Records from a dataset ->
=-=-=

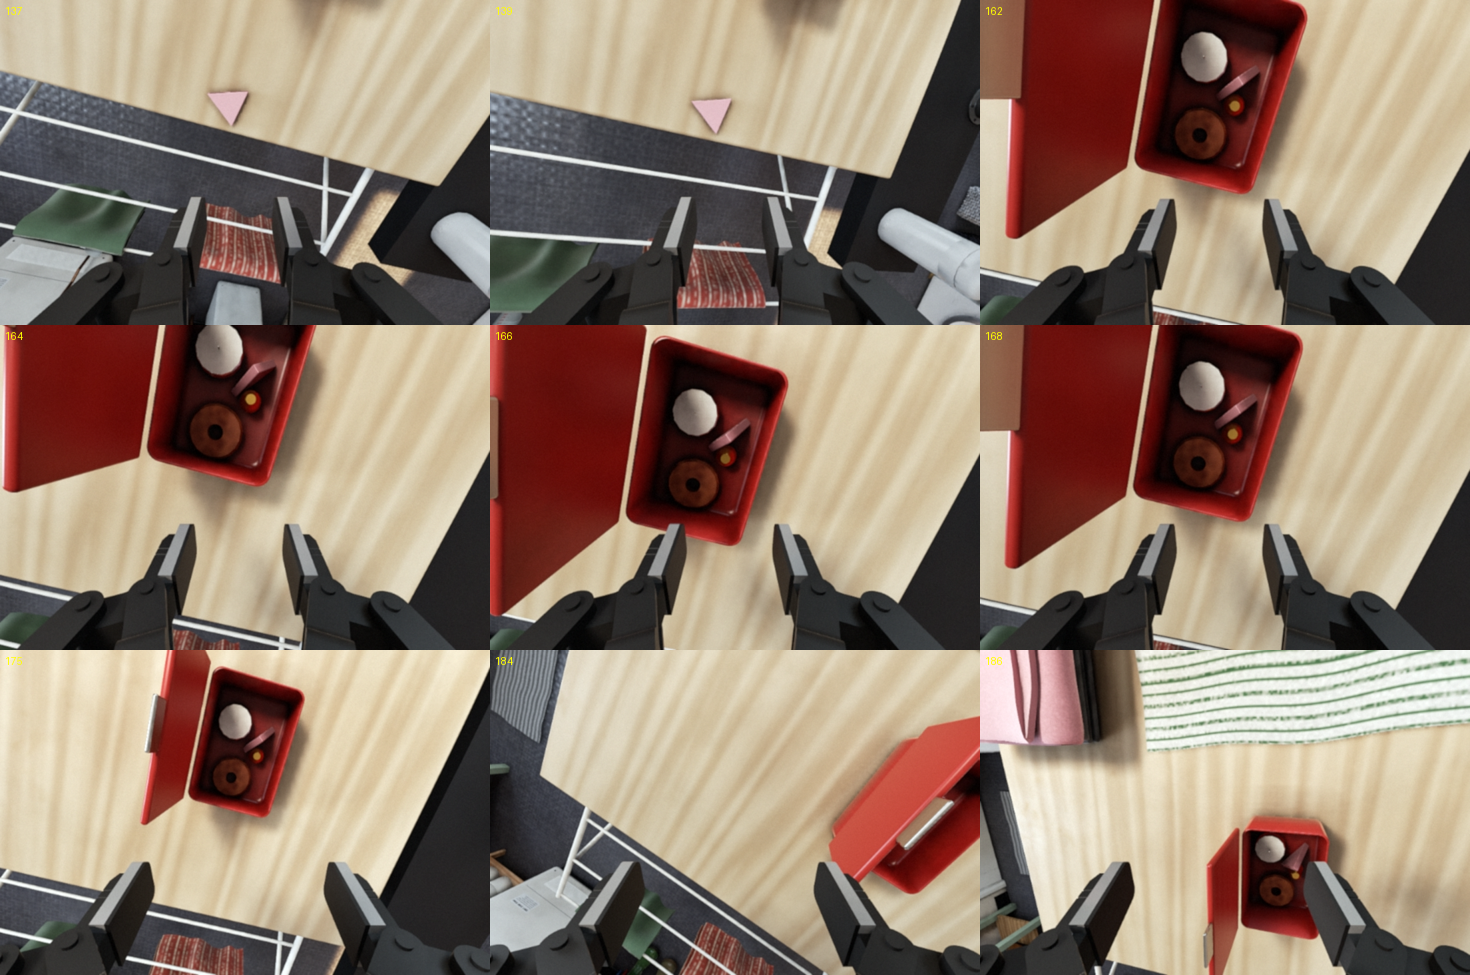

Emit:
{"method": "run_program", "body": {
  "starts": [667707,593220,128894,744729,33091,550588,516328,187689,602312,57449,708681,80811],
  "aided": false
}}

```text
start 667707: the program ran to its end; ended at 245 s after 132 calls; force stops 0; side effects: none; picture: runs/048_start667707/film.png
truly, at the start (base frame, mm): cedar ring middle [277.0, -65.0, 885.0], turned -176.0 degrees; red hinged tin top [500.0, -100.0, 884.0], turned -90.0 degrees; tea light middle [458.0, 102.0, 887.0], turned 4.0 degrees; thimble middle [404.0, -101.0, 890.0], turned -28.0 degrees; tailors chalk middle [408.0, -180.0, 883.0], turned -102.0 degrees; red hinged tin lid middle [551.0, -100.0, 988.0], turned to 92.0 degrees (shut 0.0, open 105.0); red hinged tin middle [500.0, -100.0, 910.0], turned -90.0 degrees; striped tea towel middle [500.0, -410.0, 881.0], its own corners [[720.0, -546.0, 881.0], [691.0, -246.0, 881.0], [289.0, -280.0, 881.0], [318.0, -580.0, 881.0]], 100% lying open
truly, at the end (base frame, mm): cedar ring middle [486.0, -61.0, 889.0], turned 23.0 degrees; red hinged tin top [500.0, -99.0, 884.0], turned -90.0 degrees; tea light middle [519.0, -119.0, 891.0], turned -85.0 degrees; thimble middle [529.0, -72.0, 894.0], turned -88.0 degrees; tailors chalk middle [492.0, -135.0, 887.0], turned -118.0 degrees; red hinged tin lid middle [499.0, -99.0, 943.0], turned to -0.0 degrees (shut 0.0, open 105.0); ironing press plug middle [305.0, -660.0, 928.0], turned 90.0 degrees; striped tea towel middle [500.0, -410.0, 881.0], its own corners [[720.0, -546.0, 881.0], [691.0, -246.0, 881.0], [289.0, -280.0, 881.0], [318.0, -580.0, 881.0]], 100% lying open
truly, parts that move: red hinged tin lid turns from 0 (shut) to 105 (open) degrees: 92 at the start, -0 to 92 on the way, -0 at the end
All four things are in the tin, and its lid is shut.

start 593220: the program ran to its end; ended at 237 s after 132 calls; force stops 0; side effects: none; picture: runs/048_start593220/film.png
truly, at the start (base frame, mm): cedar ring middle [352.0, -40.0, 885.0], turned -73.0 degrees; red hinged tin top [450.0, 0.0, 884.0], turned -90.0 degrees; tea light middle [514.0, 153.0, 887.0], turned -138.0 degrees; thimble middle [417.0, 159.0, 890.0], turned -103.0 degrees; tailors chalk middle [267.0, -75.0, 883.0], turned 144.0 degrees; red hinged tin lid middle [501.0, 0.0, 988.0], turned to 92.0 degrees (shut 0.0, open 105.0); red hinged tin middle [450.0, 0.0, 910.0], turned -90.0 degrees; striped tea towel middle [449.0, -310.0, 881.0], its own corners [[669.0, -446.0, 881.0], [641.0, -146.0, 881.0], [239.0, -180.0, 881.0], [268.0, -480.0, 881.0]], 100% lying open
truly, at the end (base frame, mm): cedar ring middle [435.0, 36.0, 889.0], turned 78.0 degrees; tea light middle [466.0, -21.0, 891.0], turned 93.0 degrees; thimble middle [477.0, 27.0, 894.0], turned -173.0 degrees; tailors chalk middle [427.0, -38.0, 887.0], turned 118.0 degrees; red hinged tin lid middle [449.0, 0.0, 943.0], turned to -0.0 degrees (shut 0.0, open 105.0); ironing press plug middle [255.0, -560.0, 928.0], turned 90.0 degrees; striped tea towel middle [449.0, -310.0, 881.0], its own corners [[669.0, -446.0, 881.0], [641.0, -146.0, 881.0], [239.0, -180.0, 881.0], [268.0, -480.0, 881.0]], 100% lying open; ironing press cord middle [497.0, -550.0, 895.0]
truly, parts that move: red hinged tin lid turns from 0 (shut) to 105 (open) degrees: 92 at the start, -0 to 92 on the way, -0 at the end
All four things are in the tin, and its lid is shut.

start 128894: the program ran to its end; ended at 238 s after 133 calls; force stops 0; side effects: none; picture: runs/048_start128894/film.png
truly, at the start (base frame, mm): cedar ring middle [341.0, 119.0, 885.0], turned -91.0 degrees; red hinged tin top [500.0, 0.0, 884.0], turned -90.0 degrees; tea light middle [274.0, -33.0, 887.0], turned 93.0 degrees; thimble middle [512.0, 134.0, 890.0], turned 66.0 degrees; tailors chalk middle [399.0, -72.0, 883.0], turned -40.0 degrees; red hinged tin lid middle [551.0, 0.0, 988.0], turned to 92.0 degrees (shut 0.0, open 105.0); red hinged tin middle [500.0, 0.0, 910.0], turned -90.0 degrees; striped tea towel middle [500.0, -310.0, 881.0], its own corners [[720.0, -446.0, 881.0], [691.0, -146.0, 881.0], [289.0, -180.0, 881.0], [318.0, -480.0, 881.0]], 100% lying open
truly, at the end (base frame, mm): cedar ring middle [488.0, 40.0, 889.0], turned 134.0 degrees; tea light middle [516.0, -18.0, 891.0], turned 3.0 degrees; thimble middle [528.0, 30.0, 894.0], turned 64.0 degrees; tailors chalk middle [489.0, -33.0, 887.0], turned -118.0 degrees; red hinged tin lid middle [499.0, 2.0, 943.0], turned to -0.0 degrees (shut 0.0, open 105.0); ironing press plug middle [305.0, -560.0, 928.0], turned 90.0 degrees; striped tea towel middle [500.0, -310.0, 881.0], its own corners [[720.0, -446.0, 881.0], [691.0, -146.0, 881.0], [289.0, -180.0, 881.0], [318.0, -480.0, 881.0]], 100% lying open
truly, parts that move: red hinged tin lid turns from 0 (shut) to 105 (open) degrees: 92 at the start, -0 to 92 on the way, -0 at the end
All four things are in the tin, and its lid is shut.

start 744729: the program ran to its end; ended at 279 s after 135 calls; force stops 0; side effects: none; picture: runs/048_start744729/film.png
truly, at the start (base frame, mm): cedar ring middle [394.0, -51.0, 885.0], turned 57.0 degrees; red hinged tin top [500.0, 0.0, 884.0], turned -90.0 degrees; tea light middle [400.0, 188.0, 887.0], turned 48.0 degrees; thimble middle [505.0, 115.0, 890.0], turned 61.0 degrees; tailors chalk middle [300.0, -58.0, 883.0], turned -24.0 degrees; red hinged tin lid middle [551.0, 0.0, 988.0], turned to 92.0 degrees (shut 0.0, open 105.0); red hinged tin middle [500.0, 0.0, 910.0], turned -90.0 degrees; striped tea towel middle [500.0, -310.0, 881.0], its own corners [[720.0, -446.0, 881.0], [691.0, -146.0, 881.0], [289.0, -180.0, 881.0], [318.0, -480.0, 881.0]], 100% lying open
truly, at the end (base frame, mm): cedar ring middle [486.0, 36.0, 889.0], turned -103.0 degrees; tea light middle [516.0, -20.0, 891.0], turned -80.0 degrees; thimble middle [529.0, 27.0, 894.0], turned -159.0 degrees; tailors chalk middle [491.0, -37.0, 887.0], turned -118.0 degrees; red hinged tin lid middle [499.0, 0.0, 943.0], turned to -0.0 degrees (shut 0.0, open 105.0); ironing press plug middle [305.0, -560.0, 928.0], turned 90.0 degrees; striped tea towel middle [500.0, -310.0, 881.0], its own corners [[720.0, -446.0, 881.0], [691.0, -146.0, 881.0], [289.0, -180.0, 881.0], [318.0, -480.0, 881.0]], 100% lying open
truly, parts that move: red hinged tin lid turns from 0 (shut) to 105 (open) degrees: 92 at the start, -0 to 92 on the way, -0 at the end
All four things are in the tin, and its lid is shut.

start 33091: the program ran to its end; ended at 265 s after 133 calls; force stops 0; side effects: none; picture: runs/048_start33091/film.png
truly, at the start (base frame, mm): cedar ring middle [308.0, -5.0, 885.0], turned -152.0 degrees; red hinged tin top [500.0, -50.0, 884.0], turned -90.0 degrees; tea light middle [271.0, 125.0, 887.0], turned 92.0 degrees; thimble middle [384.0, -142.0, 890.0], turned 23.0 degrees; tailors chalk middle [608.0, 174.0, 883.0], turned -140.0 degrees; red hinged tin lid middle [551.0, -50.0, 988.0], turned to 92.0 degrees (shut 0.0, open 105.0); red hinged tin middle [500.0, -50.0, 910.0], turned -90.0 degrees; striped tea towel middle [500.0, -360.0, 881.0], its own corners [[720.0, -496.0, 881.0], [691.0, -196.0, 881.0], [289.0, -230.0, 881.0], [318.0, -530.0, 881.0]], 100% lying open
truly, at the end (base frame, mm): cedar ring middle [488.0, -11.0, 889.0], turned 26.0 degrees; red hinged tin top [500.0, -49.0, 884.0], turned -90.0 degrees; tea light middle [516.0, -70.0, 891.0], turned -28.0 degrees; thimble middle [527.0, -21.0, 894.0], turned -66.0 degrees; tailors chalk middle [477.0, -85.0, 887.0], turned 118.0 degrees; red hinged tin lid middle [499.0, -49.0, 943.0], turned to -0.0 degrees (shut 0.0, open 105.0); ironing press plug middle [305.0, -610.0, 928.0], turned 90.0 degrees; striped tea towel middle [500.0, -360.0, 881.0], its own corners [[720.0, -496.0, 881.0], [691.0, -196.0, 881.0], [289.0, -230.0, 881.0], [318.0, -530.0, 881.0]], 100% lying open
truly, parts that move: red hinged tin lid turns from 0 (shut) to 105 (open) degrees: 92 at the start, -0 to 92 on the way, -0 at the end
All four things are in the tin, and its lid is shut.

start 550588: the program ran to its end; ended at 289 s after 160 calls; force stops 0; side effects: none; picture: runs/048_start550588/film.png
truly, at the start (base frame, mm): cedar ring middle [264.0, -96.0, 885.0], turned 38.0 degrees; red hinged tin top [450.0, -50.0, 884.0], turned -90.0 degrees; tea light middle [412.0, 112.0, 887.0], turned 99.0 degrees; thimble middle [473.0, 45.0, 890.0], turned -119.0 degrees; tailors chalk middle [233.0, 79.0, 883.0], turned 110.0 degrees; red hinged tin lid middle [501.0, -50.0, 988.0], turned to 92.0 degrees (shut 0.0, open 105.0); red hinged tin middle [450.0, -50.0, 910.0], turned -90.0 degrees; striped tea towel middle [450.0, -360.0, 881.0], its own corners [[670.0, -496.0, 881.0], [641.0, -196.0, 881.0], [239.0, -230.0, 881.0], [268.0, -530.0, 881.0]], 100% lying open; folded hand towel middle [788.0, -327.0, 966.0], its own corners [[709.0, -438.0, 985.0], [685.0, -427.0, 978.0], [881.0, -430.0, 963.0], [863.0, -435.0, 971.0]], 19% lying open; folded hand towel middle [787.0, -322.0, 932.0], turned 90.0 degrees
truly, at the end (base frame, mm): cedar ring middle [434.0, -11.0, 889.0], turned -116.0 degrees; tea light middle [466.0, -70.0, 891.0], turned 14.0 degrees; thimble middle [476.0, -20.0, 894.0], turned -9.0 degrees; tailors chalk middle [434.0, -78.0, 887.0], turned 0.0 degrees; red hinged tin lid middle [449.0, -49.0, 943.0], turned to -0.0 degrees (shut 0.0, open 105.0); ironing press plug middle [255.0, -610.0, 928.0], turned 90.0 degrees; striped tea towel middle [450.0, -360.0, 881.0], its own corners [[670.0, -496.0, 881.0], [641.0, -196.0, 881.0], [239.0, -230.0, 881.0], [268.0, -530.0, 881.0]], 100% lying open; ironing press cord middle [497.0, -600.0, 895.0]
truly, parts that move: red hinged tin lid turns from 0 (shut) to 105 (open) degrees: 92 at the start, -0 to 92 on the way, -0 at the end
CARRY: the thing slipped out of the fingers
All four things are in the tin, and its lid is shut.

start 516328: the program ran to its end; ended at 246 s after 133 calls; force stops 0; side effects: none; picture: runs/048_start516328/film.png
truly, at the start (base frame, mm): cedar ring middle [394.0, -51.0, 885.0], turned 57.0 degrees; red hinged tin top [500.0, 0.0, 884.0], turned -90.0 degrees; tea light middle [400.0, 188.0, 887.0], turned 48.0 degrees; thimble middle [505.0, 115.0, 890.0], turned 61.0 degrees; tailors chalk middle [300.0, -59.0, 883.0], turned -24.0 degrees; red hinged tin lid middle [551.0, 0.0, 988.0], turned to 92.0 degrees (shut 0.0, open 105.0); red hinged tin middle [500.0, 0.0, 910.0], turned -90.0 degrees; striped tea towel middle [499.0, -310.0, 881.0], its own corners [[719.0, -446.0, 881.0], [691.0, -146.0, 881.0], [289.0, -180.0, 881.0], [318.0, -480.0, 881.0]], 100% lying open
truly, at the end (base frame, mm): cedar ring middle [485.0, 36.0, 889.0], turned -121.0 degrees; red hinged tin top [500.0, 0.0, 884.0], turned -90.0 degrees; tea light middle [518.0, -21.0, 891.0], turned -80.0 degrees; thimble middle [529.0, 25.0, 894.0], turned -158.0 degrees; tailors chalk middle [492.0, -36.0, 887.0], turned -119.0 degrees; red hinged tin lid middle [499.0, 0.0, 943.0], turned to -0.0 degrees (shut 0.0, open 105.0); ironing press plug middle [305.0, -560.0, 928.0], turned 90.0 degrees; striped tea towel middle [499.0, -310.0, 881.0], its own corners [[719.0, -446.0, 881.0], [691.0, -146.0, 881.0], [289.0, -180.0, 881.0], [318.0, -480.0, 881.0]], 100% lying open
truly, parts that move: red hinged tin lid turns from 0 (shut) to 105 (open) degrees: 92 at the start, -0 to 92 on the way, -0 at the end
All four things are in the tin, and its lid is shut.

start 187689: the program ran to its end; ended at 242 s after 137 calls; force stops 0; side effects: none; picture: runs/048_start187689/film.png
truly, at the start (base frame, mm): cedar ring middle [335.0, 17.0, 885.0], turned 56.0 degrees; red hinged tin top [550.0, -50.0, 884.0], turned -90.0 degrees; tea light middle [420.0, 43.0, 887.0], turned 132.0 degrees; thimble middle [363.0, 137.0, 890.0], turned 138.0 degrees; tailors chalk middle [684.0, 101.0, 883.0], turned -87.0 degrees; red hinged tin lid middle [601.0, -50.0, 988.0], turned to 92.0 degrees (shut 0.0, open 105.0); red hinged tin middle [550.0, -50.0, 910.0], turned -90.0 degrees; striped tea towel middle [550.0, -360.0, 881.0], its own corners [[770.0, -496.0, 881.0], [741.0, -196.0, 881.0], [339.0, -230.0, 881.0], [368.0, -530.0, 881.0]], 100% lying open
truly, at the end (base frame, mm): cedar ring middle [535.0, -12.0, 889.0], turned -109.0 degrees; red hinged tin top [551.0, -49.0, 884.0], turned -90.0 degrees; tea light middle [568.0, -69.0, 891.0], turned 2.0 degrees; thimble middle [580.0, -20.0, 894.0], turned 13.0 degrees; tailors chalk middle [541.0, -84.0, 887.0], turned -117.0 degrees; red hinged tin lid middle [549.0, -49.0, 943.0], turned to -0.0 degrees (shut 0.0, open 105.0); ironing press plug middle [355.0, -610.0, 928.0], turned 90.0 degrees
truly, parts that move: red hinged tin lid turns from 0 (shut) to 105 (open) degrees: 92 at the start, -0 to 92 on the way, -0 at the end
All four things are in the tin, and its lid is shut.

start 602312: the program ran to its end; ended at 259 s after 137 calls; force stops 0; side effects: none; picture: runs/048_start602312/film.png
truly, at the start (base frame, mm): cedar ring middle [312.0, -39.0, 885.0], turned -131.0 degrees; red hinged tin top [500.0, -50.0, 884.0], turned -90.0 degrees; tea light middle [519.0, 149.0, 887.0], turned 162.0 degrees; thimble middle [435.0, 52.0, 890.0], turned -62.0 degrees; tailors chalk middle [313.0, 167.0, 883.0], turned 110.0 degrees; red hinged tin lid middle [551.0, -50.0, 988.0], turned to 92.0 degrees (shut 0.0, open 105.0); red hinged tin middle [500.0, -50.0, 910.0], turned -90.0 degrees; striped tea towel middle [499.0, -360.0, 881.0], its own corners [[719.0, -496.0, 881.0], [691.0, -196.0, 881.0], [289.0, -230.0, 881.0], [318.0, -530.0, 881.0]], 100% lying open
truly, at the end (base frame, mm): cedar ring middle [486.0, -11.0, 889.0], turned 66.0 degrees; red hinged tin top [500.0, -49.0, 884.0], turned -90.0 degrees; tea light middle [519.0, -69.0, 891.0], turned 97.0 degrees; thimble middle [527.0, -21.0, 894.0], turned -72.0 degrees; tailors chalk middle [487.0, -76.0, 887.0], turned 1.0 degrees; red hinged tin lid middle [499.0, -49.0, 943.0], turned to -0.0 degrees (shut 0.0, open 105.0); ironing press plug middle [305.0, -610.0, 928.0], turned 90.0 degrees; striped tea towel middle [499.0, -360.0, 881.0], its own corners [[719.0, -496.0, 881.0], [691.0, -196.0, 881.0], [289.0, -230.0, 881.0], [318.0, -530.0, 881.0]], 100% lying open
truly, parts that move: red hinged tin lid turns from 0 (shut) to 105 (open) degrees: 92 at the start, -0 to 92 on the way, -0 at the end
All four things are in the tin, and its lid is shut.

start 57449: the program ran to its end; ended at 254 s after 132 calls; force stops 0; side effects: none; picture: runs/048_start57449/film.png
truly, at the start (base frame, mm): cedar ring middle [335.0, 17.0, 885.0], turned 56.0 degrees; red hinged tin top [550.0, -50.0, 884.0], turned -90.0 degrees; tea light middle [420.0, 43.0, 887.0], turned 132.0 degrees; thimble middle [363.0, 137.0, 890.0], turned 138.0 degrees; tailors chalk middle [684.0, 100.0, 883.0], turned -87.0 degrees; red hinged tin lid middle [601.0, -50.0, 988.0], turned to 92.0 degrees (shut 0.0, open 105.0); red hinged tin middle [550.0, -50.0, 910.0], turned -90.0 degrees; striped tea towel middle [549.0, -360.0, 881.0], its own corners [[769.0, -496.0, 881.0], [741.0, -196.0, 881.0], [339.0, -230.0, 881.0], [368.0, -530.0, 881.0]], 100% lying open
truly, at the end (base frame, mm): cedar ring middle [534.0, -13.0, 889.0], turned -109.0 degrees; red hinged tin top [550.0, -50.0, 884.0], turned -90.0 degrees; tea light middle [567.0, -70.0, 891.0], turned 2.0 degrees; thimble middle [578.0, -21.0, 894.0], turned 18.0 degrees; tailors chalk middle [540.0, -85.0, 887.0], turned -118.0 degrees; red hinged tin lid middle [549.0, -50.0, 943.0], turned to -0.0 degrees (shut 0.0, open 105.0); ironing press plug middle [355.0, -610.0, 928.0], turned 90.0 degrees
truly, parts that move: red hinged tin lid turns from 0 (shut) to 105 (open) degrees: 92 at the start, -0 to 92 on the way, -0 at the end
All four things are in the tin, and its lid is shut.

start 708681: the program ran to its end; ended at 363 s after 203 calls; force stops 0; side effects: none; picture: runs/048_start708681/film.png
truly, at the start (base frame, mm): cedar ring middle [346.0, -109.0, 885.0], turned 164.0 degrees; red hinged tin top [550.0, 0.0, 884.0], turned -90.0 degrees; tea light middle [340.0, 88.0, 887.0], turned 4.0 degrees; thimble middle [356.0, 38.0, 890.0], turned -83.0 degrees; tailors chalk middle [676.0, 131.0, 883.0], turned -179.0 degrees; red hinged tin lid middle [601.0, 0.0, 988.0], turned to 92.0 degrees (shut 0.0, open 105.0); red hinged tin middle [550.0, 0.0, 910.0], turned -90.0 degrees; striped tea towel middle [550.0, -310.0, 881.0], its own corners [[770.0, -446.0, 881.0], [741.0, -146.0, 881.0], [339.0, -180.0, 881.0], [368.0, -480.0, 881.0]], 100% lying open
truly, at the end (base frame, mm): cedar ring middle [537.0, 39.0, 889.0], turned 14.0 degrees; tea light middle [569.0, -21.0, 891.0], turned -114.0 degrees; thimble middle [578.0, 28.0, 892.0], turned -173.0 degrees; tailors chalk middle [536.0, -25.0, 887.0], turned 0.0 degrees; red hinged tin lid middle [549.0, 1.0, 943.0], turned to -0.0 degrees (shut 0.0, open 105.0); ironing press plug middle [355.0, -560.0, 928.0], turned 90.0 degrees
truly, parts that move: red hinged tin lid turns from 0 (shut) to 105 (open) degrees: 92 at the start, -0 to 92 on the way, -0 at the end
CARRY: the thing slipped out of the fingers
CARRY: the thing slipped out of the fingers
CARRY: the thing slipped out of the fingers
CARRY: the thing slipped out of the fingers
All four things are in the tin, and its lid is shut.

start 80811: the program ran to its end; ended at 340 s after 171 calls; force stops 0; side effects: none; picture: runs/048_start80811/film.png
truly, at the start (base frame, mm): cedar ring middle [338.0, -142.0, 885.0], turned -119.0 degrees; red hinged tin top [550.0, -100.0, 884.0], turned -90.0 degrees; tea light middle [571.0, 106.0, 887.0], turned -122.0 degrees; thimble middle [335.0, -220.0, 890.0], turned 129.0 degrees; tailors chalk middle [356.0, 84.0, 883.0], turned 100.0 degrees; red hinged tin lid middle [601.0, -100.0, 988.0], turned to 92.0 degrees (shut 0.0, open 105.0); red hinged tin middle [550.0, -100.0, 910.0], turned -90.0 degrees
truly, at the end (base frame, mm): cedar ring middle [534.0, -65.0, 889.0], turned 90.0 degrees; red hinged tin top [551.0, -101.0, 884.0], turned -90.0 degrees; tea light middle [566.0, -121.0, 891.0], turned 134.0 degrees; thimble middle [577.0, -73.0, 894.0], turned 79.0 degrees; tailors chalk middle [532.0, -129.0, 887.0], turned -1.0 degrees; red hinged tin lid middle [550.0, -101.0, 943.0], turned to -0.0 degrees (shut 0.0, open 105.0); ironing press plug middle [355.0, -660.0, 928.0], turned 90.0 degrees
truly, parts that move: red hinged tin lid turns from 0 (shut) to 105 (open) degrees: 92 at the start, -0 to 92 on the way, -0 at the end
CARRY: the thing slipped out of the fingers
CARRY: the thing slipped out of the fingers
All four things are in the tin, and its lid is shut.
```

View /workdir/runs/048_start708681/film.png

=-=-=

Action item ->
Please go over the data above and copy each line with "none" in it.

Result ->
start 667707: the program ran to its end; ended at 245 s after 132 calls; force stops 0; side effects: none; picture: runs/048_start667707/film.png
start 593220: the program ran to its end; ended at 237 s after 132 calls; force stops 0; side effects: none; picture: runs/048_start593220/film.png
start 128894: the program ran to its end; ended at 238 s after 133 calls; force stops 0; side effects: none; picture: runs/048_start128894/film.png
start 744729: the program ran to its end; ended at 279 s after 135 calls; force stops 0; side effects: none; picture: runs/048_start744729/film.png
start 33091: the program ran to its end; ended at 265 s after 133 calls; force stops 0; side effects: none; picture: runs/048_start33091/film.png
start 550588: the program ran to its end; ended at 289 s after 160 calls; force stops 0; side effects: none; picture: runs/048_start550588/film.png
start 516328: the program ran to its end; ended at 246 s after 133 calls; force stops 0; side effects: none; picture: runs/048_start516328/film.png
start 187689: the program ran to its end; ended at 242 s after 137 calls; force stops 0; side effects: none; picture: runs/048_start187689/film.png
start 602312: the program ran to its end; ended at 259 s after 137 calls; force stops 0; side effects: none; picture: runs/048_start602312/film.png
start 57449: the program ran to its end; ended at 254 s after 132 calls; force stops 0; side effects: none; picture: runs/048_start57449/film.png
start 708681: the program ran to its end; ended at 363 s after 203 calls; force stops 0; side effects: none; picture: runs/048_start708681/film.png
start 80811: the program ran to its end; ended at 340 s after 171 calls; force stops 0; side effects: none; picture: runs/048_start80811/film.png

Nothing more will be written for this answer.